A velhice é inexorável ou inevitável e só não a vivenciamos se morremos prematuramente. Apesar dessa verdade inconteste, nós, seres humanos, resistimos em reconhecer nossa entrada nesta fase final da vida. Talvez porque signifique a aproximação da morte, o certo é que, seja através de artifícios estéticos ou mesmo com o ingênuo ato de esconder a verdadeira idade, seguimos nos enganando acerca da nossa velhice.

Antes que vocês que estão lendo esse pequeno artigo se sintam ofendidos com o uso do substantivo “velhice”, devo dizer que este significa idade avançada, portanto nada que ofenda as pessoas que estão nesta condição, ou seja, as pessoas velhas ou também chamadas idosas.

Em algumas culturas o envelhecimento é um processo que traz consigo respeitabilidade e muitas vezes poder. No entanto, nas sociedades ocidentais como a nossa, o envelhecimento vem seguido de descrédito, de abandono e cada vez mais freqüentemente, de atos de violência contra as pessoas idosas.

Hoje, a violência contra a pessoa idosa é um fenômeno mundial considerado um problema de saúde pública. O mais grave e vergonhoso é que a maioria dos casos de violência ocorre no seio da família. É neste ambiente que deveria ser de acolhimento, que as pessoas idosas sofrem violências físicas, psicológicas, morais e principalmente patrimoniais.

As vítimas são preferencialmente mulheres idosas, por conta da desigualdade de gênero que permeia todas as gerações. Muitas dessas mulheres têm freqüentemente sofrido a violência patrimonial infligida por parentes que não raro mantém o controle sobre o recebimento de suas aposentadorias ou pensões.

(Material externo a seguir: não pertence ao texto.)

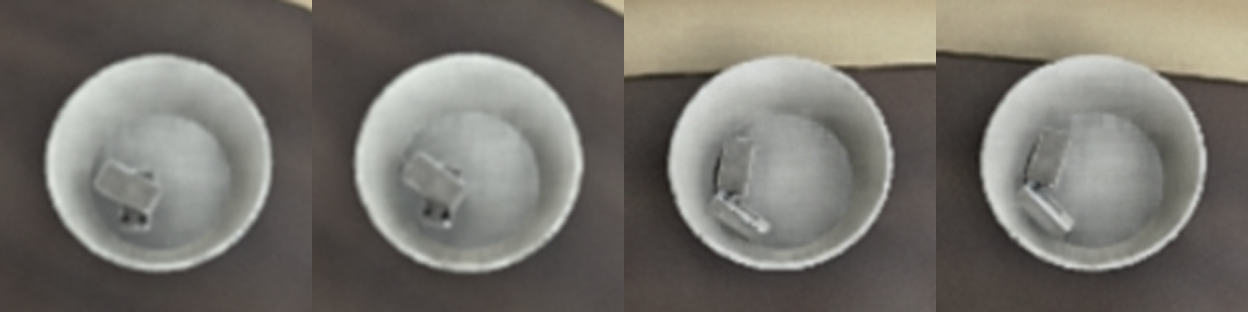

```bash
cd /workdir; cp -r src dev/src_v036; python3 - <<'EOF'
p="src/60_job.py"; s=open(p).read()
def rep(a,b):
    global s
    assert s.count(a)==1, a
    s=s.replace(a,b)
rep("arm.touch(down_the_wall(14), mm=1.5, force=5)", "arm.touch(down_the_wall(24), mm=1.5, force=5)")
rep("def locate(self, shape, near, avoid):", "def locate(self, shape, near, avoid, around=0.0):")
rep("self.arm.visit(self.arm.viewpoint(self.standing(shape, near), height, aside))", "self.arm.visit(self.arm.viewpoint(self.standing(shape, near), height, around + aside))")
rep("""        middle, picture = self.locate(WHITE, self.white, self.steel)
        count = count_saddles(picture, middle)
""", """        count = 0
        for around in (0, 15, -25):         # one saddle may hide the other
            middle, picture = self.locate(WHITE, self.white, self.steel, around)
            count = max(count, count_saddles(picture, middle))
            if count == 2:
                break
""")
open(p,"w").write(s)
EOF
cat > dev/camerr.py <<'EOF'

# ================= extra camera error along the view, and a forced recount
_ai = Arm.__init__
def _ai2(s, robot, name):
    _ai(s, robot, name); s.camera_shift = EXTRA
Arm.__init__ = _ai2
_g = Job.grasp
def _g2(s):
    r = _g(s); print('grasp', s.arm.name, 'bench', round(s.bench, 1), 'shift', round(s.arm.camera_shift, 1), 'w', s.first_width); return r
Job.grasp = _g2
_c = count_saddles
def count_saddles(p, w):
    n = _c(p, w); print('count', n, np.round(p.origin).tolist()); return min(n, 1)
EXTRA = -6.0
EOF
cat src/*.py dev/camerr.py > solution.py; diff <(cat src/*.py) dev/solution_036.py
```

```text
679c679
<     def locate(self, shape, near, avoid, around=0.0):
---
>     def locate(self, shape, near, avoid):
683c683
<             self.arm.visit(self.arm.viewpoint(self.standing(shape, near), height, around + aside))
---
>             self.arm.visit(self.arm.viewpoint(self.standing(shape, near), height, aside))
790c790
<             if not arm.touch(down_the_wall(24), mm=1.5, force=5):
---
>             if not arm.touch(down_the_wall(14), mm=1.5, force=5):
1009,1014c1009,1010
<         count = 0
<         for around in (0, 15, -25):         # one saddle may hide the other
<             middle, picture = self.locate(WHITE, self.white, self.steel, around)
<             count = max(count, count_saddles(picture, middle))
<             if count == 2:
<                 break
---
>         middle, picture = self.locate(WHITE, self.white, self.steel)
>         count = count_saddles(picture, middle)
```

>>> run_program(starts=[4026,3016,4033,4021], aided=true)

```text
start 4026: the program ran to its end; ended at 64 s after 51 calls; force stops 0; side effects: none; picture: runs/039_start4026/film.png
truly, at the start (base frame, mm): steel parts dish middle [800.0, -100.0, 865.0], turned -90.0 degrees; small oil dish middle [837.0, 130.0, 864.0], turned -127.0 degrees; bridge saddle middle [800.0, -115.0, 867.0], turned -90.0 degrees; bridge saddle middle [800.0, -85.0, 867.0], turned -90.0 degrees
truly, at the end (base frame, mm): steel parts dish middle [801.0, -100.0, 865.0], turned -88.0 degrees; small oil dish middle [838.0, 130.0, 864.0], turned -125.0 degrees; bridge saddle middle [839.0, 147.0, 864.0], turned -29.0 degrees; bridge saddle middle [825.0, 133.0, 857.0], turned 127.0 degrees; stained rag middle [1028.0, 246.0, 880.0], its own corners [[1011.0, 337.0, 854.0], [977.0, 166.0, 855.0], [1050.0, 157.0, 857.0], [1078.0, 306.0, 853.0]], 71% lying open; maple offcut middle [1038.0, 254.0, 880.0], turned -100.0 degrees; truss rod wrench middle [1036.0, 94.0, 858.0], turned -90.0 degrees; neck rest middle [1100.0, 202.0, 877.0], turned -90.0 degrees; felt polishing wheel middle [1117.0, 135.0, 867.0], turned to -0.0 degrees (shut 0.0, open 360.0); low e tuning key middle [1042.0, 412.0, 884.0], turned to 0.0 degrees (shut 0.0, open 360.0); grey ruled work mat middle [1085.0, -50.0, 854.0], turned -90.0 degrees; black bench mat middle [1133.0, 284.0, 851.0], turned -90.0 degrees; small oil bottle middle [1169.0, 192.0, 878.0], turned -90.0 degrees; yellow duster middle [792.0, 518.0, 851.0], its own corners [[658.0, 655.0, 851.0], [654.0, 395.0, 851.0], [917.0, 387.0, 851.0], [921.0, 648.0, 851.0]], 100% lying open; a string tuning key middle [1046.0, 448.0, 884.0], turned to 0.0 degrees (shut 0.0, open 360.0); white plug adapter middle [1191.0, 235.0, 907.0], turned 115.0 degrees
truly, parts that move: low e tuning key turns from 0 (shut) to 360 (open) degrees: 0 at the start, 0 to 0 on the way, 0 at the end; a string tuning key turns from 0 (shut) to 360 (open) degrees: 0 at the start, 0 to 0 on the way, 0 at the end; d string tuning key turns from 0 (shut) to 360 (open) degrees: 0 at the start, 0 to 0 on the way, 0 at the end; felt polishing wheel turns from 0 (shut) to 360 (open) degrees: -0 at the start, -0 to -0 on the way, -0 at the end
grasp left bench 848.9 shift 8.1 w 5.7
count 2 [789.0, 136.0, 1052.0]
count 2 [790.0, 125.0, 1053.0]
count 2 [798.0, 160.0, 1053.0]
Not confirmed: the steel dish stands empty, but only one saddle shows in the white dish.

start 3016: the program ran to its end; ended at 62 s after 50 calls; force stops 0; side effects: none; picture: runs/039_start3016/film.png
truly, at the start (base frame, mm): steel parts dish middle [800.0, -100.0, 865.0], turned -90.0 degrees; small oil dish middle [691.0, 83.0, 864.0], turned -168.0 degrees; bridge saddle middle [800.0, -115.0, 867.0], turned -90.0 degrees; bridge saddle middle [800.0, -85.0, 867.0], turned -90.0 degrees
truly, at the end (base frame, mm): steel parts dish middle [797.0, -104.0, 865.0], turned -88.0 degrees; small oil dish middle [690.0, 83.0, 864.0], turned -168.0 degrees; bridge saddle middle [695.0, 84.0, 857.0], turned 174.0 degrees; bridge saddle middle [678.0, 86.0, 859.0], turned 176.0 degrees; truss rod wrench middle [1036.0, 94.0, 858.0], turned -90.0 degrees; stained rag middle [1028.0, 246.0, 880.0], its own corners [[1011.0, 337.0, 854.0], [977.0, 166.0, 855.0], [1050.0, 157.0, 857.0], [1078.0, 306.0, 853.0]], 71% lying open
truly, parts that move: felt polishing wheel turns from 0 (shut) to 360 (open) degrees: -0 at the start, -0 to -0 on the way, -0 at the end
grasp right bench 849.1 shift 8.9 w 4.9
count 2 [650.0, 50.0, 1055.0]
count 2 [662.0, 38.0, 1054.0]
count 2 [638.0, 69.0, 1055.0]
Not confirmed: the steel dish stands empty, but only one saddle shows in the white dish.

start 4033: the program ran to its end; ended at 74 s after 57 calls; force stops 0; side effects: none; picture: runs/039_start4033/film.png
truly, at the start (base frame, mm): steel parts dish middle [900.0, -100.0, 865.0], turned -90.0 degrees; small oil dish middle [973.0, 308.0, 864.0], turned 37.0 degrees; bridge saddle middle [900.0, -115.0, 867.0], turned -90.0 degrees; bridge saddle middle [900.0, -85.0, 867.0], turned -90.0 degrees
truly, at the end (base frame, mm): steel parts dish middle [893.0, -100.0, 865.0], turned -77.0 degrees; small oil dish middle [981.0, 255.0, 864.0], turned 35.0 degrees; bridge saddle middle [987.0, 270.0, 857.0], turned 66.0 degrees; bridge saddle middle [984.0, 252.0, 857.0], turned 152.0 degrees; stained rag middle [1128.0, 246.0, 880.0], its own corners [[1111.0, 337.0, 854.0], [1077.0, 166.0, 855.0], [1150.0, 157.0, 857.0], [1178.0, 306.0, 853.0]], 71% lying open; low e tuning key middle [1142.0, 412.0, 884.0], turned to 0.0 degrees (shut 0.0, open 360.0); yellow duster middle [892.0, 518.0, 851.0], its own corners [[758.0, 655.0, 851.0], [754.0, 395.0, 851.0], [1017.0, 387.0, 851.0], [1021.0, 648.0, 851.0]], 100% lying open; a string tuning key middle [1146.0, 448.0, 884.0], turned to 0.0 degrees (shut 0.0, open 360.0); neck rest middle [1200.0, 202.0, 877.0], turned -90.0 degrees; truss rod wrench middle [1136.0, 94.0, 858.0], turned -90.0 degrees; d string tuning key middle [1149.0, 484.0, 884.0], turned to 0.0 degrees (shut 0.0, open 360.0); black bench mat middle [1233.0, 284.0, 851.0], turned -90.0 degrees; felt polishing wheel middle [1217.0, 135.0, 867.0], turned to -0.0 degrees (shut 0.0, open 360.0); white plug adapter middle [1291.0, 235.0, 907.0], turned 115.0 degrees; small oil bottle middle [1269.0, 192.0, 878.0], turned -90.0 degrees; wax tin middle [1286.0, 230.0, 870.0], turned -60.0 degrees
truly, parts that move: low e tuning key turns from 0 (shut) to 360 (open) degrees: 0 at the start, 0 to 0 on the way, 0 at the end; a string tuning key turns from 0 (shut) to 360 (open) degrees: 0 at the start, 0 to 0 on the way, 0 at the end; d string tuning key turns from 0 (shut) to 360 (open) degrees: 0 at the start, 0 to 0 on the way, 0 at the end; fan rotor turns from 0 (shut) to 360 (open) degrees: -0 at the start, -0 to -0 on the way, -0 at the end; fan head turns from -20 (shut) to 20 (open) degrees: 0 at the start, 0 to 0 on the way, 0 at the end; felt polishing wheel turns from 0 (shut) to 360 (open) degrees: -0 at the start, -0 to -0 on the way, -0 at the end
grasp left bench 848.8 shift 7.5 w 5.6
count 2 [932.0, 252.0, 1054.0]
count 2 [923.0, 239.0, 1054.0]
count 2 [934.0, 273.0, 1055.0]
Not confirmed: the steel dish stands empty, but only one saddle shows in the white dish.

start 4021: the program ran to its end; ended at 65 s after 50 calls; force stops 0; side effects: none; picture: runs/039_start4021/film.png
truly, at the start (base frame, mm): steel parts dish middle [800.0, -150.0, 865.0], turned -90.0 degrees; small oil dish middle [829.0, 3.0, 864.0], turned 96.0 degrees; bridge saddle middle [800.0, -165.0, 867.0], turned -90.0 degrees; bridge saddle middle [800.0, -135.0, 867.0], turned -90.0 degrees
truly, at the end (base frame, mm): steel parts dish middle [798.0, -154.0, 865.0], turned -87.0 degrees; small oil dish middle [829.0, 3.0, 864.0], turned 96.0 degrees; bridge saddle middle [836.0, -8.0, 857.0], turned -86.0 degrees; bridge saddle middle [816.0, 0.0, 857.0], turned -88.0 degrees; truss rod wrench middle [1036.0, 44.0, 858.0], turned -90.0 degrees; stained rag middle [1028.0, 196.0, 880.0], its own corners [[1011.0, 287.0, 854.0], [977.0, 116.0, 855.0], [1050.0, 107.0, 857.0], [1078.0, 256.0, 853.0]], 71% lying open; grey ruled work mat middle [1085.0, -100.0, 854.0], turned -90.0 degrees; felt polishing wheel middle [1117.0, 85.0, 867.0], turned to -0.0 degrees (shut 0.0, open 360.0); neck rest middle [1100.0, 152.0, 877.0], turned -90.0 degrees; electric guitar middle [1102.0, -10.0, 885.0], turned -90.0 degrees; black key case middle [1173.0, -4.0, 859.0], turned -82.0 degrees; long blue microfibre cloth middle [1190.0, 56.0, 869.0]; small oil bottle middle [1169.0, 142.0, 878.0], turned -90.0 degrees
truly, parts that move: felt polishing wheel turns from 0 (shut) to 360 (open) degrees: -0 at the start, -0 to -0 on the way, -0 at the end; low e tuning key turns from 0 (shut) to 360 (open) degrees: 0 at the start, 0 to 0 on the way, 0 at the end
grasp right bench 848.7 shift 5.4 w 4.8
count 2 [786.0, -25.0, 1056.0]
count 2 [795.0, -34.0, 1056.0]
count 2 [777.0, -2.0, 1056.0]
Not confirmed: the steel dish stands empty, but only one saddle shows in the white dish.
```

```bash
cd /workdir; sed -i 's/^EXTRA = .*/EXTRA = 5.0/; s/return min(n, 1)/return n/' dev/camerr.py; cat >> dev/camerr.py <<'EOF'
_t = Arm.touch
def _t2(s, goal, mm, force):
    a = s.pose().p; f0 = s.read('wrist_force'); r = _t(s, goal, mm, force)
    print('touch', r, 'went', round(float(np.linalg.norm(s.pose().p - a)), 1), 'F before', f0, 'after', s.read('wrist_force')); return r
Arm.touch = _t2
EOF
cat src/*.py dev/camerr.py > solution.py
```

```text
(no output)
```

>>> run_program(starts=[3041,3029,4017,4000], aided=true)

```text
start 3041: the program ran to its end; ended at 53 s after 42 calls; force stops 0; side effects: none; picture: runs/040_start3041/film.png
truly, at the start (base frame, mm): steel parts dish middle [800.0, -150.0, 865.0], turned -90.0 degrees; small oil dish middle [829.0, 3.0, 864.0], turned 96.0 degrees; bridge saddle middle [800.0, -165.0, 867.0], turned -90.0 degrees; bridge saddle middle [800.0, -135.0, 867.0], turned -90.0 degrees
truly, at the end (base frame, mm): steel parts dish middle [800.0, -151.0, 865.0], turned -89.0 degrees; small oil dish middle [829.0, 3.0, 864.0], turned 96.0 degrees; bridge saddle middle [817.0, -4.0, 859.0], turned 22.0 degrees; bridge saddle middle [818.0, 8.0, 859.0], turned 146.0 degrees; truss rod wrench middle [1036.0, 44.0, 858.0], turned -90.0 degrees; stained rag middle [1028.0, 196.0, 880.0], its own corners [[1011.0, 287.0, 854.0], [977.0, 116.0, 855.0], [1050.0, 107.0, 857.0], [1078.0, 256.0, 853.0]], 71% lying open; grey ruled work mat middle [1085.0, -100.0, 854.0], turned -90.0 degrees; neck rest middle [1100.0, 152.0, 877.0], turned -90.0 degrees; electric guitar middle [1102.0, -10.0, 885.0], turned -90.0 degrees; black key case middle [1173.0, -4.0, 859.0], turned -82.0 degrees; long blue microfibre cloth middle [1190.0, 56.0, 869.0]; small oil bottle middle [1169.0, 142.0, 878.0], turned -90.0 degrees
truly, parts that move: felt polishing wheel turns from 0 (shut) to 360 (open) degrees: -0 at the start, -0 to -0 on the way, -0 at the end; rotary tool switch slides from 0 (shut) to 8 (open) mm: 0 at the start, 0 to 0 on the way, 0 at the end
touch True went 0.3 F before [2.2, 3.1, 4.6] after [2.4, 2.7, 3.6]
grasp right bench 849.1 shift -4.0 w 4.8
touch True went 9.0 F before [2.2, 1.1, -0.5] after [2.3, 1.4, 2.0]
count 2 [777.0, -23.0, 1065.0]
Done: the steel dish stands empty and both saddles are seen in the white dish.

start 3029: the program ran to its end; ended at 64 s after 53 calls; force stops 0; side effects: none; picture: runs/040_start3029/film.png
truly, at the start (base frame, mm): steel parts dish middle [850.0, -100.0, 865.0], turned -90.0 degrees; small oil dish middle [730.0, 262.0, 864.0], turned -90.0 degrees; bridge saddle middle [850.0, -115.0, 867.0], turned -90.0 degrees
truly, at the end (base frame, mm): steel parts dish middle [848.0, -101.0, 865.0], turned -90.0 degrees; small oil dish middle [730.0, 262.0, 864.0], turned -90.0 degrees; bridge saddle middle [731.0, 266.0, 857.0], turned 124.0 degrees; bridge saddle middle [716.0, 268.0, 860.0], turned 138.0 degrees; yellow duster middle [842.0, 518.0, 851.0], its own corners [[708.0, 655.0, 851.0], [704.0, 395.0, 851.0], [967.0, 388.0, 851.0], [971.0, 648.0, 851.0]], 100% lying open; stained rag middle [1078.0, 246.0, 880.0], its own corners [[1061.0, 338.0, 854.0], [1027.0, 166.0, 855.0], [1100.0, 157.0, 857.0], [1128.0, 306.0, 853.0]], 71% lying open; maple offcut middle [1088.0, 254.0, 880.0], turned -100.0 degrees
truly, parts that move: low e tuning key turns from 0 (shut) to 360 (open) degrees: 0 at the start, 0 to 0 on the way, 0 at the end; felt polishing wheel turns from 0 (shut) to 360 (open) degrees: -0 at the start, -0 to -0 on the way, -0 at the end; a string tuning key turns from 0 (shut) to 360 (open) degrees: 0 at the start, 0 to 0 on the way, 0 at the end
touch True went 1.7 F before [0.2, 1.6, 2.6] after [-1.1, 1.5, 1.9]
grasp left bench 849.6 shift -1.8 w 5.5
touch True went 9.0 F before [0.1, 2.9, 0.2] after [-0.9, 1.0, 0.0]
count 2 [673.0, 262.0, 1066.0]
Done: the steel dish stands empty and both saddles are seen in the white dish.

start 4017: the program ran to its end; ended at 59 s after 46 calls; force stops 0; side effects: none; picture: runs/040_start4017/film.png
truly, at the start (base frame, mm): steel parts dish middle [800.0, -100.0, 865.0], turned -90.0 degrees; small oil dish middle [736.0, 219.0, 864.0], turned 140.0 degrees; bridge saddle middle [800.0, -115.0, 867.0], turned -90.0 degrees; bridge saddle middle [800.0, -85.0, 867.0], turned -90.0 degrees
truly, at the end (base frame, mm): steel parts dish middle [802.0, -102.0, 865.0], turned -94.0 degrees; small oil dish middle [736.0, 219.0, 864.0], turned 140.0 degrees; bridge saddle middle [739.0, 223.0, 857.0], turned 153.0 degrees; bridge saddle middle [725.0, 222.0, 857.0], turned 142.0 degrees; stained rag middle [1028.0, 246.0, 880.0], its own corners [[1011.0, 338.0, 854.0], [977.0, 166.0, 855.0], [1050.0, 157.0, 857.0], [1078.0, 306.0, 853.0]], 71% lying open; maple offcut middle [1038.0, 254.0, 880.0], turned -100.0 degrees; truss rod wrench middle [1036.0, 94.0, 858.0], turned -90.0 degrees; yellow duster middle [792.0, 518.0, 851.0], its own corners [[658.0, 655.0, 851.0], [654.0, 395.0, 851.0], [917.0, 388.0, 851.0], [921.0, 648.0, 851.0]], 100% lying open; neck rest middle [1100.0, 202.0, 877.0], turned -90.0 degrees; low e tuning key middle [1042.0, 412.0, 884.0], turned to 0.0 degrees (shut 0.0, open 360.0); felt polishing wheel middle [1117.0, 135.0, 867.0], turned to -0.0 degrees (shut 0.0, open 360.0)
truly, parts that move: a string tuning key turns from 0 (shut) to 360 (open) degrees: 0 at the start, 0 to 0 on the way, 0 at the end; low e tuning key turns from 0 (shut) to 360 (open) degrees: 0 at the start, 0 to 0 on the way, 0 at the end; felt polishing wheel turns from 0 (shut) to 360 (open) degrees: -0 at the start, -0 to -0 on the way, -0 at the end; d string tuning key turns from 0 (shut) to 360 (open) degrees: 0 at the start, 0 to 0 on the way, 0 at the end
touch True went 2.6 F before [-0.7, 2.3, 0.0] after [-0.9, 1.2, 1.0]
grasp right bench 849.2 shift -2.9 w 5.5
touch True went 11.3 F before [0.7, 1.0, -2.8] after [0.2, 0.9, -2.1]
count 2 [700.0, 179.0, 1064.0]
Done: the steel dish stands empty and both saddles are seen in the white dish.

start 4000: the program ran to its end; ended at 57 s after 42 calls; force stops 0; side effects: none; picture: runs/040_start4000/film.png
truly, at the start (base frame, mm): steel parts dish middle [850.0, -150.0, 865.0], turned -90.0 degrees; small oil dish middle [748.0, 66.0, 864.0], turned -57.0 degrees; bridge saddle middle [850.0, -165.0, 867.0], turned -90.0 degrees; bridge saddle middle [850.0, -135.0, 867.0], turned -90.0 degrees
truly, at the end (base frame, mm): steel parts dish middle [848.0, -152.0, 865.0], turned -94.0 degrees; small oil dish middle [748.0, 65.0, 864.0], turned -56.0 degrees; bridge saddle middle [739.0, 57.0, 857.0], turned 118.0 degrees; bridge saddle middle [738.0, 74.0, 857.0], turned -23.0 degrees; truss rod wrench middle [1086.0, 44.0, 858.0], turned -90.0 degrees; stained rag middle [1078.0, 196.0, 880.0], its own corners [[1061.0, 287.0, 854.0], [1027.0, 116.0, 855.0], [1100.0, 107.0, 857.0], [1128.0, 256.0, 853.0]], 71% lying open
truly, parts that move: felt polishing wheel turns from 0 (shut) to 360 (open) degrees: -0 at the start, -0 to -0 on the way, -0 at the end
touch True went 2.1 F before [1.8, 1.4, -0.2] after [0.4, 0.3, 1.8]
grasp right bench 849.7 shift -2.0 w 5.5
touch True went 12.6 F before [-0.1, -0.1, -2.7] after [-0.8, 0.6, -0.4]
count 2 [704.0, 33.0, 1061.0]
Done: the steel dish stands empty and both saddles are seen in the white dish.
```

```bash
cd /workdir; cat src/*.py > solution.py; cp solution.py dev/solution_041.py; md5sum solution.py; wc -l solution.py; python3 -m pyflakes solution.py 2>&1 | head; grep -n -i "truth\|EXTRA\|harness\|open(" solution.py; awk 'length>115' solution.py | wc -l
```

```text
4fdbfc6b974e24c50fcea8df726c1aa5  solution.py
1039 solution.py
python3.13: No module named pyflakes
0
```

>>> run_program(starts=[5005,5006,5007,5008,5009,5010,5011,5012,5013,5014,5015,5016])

As pessoas idosas são vistas em geral como um incômodo. Incomodamo-nos com as filas especiais em estabelecimentos bancários; ignoramos os assentos reservados nos ônibus; irritamos-nos com o andar lento do idoso à nossa frente e com seus esquecimentos; olhamos para idosos nos parques e fazemos chacota de sua solidão ou de sua alegria descabida. Olhamos, falamos, tecemos opinião e rimos acerca de uma realidade que parece tão distante de nossa juventude eterna.

Não nos enxergamos no futuro com rugas, cabelos brancos e andar trôpego. Até a última cirurgia plástica ou até o último creme anti-rugas, seguimos incólumes nos enganando dentro de um processo que beira a esquizofrenia, olhando escandalizados para aqueles que com a mesma idade, não podem se esconder atrás da última técnica de “prevenção” ao envelhecimento.

Envelhecemos por descuido, por falta de dinheiro, por falta de tempo, porque somos deprimidos, ou seja, há centenas de razões para explicar porque envelhecemos. Falta apenas a verdade, envelhecemos porque é natural e isto, pasmem, ocorre em todas as espécies. Desde as frondosas árvores até nosso cão de estimação, todos envelhecem, a não ser que uma fatalidade interrompa esse ciclo natural da existência dos seres vivos e isso, vamos combinar, não queremos.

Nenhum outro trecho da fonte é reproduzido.